Examples of injected ads ‘in the wild’

How Google fights deceptive ad injectors 
We pursued this research to raise awareness about the ad injection economy so that the broader ads ecosystem can better understand this complex issue and work together to tackle it.

Based on our findings, we took the following actions:
  • Keeping the Chrome Web Store clean: We removed 192 deceptive Chrome extensions that affected 14 million users with ad injection from the Chrome Web Store. These extensions violated Web Store policies that extensions have a narrow and easy-to-understand purpose. We’ve also deployed new safeguards in the Chrome Web Store to help protect users from deceptive ad injection extensions.
  • Protecting Chrome users: We improved protections in Chrome to flag unwanted software and display familiar red warnings when users are about to download deceptive software. These same protections are broadly available via the Safe Browsing API. We also provide a tool for users already affected by ad injectors and other unwanted software to clean up their Chrome browser.
  • Informing advertisers: We reached out to the advertisers affected by ad injection to alert each of the deceptive practices and ad networks involved. This reflects a broader set of Google Platforms program policies and the DoubleClick Ad Exchange (AdX) Seller Program Guidelines that prohibit programs overlaying ad space on a given site without permission of the site owner.

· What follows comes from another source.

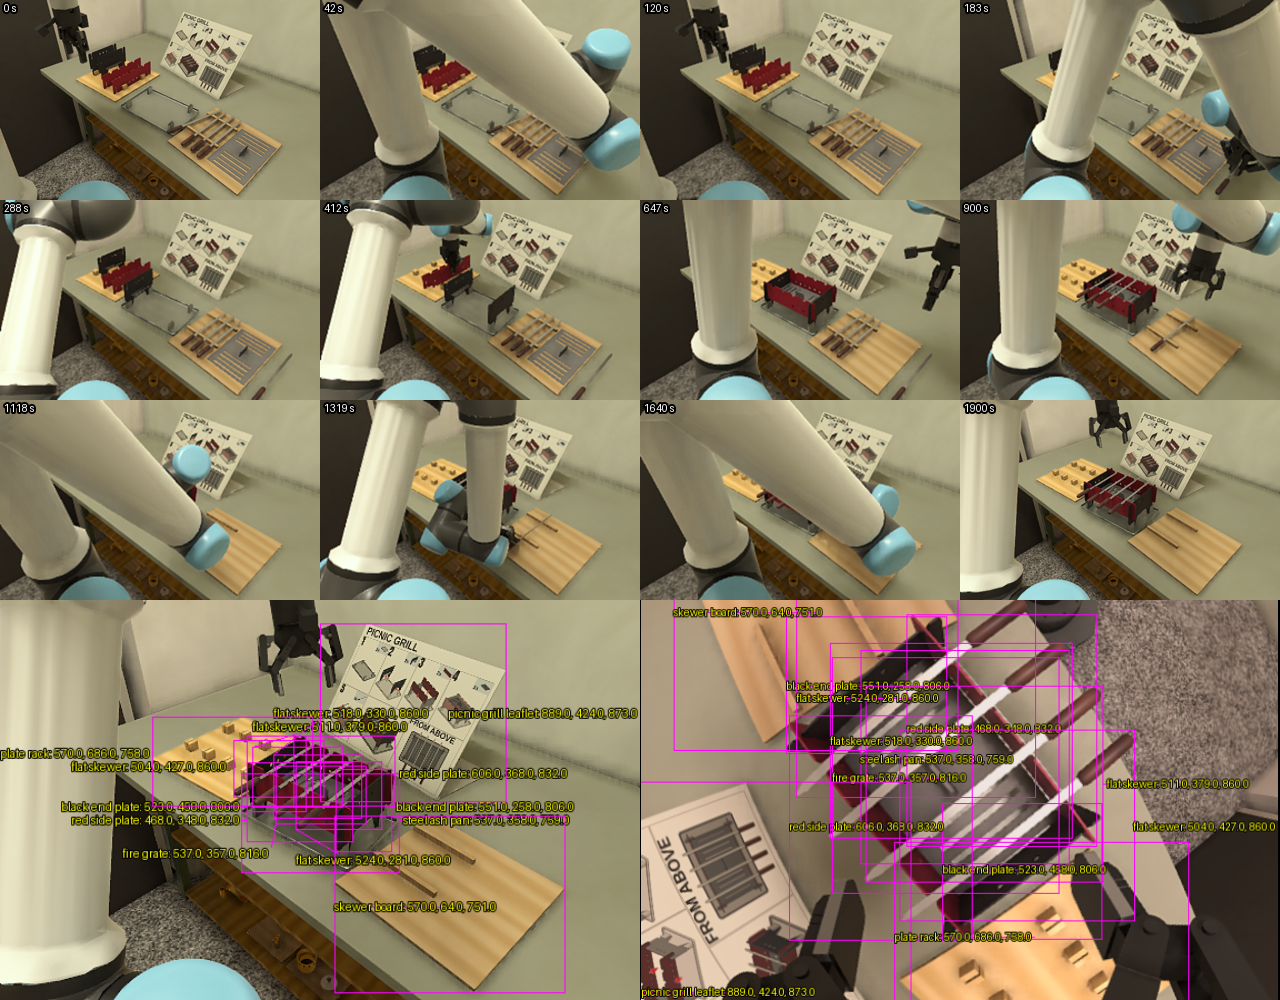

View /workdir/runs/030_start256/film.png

Most recently, we updated our AdWords policies to make it more difficult for advertisers to promote unwanted software on AdWords. It's still early, but we've already seen encouraging results since making the change: the number of 'Safe Browsing' warnings that users receive in Chrome after clicking AdWords ads has dropped by more than 95%. This suggests it's become much more difficult for users to download unwanted software, and for bad advertisers to promote it. Our blog post from March outlines various policies—for the Chrome Web Store, AdWords, Google Platforms program, and the DoubleClick Ad Exchange (AdX)—that combat unwanted ad injectors, across products.

We’re also constantly improving our Safe Browsing technology, which protects more than one billion Chrome, Safari, and Firefox users across the web from phishing, malware, and unwanted software. Today, Safe Browsing shows people more than 5 million warnings per day for all sorts of malicious sites and unwanted software, and discovers more than 50,000 malware sites and more than 90,000 phishing sites every month.

Considering the tangle of different businesses involved—knowingly, or unknowingly—in the ad injector ecosystem, progress will only be made if we raise our standards, together. We strongly encourage all members of the ads ecosystem to review their policies and practices so we can make real improvement on this issue.